On September 4, 2008, my book September Songs: The Good News About Marriage in the Later Years - will be published by Riverhead/Penguin Press. This book was inspired by the fact that my first book on marriage - Intimate Partners - ended with a couple in their late 40s, and I got a lot of flak about that. People wrote to me, and said, "Hey, what about us? Marriage doesn't end in the 40s! How about partners who are in their fifties, sixties, and older?"
September Songs is meant to redress this failing. I must say that working on this book came as a surprise to me! For one thing, I found that older couples were more contented and had more of a sense of well-being than did partners in earlier phases of the marital cycle. The biggest surprise, though, came from the realization that many of the couples I was talking to wouldn't even have been alive if they'd been born at the beginning of the last century. In 1900, average life expectancy was under 50 years. In 2008, it's 77.6; in other words, couples are now living together, post child rearing, some 2 to 3 decades.

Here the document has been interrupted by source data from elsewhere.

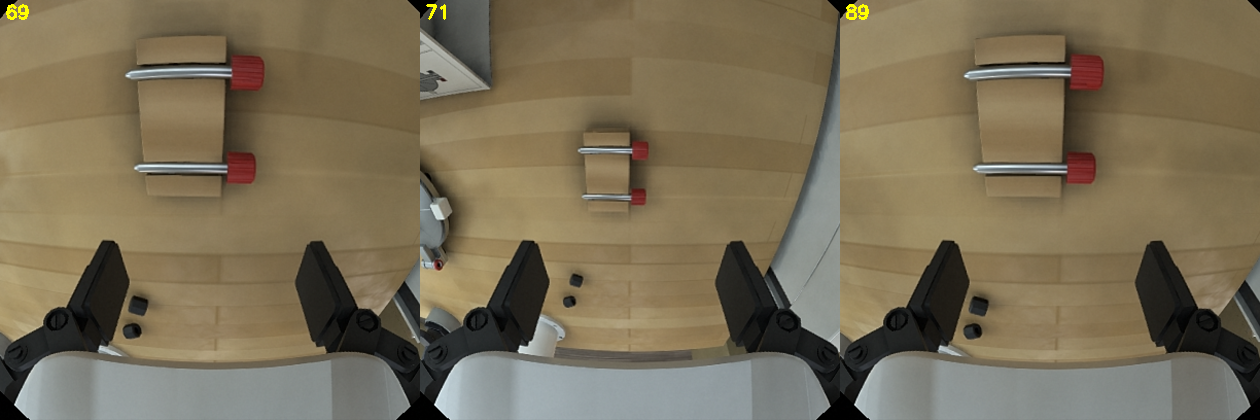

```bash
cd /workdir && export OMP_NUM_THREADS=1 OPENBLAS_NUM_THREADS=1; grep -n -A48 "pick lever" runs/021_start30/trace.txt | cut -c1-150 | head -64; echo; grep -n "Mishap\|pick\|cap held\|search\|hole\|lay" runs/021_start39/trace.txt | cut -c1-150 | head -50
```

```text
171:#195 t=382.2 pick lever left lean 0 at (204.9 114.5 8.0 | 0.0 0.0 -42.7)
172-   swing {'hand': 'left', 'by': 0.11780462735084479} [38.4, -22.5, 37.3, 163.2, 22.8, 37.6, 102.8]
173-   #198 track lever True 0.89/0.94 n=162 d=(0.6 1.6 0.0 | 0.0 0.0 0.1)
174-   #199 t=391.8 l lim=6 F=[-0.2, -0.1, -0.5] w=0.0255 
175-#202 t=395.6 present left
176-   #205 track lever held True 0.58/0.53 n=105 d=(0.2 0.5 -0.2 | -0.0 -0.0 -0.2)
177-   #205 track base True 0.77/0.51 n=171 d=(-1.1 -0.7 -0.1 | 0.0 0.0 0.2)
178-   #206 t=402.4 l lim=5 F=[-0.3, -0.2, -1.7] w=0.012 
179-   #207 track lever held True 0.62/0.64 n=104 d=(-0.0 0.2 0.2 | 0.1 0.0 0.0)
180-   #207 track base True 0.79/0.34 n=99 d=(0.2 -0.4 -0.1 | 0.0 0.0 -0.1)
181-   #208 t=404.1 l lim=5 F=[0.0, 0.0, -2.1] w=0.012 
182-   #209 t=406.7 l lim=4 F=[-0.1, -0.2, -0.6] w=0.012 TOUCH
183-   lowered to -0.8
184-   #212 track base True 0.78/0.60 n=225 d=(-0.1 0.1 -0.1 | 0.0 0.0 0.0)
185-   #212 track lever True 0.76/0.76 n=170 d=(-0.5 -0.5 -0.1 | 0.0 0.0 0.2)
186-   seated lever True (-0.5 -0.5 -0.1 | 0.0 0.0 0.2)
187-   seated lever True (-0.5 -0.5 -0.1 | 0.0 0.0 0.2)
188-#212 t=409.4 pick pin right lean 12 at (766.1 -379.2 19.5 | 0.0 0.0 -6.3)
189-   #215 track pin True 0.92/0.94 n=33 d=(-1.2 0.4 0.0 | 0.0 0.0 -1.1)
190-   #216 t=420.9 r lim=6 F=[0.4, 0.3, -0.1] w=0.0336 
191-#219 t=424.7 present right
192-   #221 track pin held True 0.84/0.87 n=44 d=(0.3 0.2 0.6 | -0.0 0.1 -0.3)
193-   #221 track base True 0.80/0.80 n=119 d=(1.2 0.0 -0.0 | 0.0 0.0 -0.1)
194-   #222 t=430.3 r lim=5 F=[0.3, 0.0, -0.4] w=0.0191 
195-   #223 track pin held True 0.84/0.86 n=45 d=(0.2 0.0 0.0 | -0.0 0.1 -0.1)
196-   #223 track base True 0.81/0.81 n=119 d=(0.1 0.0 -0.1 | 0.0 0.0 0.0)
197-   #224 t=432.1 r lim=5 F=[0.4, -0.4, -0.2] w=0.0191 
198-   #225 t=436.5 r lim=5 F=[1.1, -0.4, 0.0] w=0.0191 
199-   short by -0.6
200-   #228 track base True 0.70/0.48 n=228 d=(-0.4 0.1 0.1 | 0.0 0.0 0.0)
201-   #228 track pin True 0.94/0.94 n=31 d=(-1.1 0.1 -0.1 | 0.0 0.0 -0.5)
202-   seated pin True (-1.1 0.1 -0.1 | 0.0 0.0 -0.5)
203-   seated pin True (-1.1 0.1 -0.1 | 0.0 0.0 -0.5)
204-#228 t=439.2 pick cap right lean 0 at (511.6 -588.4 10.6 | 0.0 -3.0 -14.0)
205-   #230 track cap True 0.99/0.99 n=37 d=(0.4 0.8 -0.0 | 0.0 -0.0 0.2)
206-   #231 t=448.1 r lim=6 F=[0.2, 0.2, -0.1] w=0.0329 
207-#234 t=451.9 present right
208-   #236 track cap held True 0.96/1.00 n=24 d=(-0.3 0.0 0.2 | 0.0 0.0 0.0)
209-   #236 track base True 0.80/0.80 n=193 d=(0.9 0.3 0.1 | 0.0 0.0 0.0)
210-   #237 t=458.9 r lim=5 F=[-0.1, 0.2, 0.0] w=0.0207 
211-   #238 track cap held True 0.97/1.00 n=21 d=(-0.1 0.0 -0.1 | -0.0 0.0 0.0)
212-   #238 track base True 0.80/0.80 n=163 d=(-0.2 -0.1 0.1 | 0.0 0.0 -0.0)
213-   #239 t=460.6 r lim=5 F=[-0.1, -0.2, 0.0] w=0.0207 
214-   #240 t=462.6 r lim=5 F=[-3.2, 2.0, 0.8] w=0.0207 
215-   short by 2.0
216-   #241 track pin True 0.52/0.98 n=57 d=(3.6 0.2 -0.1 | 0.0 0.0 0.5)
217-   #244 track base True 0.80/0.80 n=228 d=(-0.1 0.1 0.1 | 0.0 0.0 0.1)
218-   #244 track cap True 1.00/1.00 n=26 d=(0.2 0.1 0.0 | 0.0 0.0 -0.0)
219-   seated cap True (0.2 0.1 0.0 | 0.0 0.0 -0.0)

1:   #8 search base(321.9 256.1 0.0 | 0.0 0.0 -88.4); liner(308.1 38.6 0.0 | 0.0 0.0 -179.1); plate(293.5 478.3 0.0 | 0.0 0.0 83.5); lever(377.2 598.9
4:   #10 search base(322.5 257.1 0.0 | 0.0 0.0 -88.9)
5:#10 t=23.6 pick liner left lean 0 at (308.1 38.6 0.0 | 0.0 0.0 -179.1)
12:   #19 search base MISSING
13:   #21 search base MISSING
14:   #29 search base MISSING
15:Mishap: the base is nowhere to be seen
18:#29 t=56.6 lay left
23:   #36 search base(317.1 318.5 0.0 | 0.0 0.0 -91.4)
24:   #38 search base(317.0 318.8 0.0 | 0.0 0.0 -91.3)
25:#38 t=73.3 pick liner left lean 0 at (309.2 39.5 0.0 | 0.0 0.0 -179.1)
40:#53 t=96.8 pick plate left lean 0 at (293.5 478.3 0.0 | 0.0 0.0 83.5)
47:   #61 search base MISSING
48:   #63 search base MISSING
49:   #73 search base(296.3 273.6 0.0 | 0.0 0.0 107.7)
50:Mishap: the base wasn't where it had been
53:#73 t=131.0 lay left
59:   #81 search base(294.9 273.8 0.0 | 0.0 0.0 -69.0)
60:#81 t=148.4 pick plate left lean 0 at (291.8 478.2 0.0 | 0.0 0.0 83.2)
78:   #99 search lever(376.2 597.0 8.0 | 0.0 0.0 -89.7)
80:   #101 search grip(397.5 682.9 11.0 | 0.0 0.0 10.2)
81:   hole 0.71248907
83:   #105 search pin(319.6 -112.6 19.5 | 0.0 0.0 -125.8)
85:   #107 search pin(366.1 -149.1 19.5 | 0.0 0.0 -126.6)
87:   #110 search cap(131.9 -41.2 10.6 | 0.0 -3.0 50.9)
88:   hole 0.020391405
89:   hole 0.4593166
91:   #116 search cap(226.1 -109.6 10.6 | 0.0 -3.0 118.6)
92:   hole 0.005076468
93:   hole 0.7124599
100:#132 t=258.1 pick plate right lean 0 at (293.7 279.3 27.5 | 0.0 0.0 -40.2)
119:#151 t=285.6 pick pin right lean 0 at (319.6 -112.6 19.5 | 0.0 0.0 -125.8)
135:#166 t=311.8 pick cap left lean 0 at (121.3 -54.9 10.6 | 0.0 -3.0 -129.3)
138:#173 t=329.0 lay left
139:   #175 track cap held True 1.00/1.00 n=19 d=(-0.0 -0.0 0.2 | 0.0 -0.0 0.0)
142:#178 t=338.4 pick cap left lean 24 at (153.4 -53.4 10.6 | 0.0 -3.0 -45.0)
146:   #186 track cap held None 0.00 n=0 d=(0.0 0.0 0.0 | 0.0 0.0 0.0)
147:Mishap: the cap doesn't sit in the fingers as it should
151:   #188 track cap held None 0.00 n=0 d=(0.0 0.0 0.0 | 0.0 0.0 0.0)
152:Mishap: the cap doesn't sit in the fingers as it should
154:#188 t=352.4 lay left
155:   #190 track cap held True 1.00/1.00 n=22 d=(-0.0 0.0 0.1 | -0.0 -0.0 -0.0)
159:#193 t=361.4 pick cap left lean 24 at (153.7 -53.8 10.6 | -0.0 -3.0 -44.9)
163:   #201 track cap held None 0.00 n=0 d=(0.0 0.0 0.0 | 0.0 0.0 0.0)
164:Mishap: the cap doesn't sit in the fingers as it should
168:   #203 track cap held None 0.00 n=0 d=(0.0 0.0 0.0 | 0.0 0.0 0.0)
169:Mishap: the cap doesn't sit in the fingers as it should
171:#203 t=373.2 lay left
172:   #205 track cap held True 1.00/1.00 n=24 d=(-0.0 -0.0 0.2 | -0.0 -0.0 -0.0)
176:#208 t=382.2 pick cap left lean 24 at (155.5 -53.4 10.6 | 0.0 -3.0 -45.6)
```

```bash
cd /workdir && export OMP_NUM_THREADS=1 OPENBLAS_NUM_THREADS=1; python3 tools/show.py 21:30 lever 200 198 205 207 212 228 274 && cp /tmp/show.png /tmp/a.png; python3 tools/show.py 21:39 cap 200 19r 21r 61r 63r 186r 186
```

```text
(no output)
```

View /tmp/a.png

What is life like for these mates in their later adult years? What do they believe was the smartest thing and the dumbest thing they ever did in their lives? What are the sexual issues that older couples face? How have their arguments changed over time? What is life like for long-married pairs when the years that have gone by are far greater in number than the years that they have left to live? This is (part of) what September Songs is about.